If your kitten becomes distressed, tense, or tries to bite or scratch, stop and try again later. A stressed kitten will have an elevated heart rate that won’t tell you much, and you risk hurting both yourself and the kitten.

What a Normal Pulse Feels Like

A healthy pulse feels like a steady, even rhythm with consistent strength in each beat. Each throb should feel distinct and roughly the same size as the one before it. Think of it like a small, reliable drumbeat under your fingertips.

There are a few abnormal patterns worth knowing about. A “thready” pulse feels very narrow and faint, like a thin thread flickering under the skin. This can signal that your kitten’s blood volume is low, possibly from dehydration or blood loss. A “weak” pulse is both faint and slow, with very little difference between the peaks and valleys of each beat. This pattern shows up in more severe situations like shock. A “bounding” pulse feels sharper and snappier than normal, with each beat hitting your fingers with more force than expected. It can occur in the early stages of dehydration or when the body is compensating for low blood volume by pumping harder.

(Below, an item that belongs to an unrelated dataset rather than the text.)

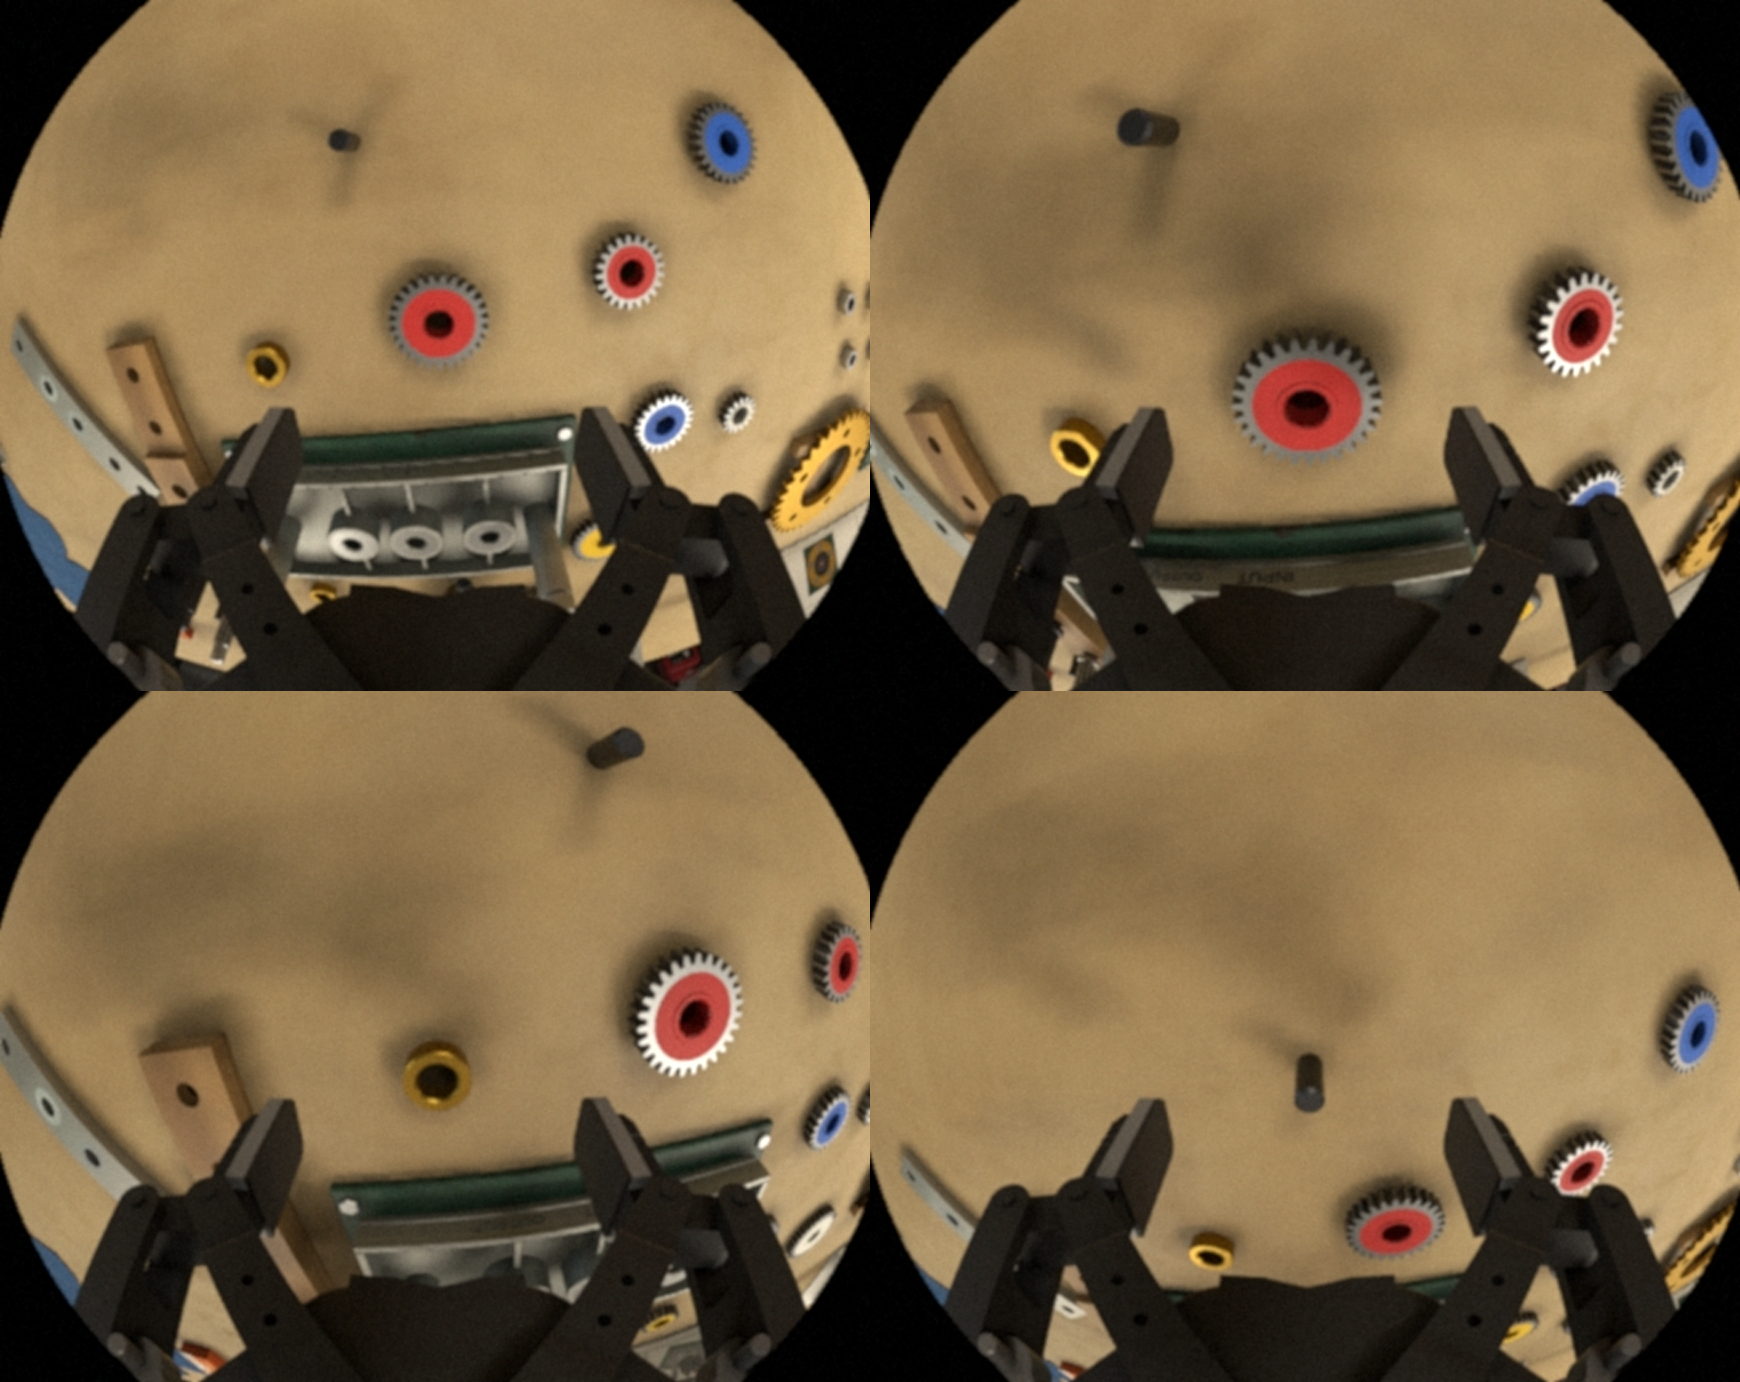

Any of these patterns, or a pulse you simply cannot find at all, warrants immediate veterinary attention.

Heart Rate Red Flags

A resting heart rate that’s unusually slow for your kitten’s age can be a sign of impending cardiac trouble. On the other end, a very fast rate above 200 beats per minute in a calm, resting kitten (not one who was just playing) may indicate a serious rhythm problem. If the pulse feels irregular, with skipped beats, sudden pauses, or chaotic timing, that’s also a concern regardless of the rate itself.

Context matters. A kitten who just wrestled with a toy mouse and clocks in at 200 is probably fine. A kitten lying still on the couch with the same reading is not.

Breathing Rate as a Quick Companion Check

While you’re monitoring your kitten’s pulse, it’s worth counting their breathing rate too. Watch the rise and fall of the chest or the movement of the belly, and count breaths for 15 seconds, then multiply by four. Normal for a cat is 15 to 35 breaths per minute. A kitten breathing faster than that while at rest, or showing effort with each breath (open-mouth breathing, flared nostrils, visible rib movement), may be in respiratory distress.

Checking both pulse and breathing together gives you a much more complete picture of your kitten’s condition than either measurement alone. It’s a habit worth building, especially during the first year when kittens are most vulnerable to infections and congenital issues that can affect the heart and lungs.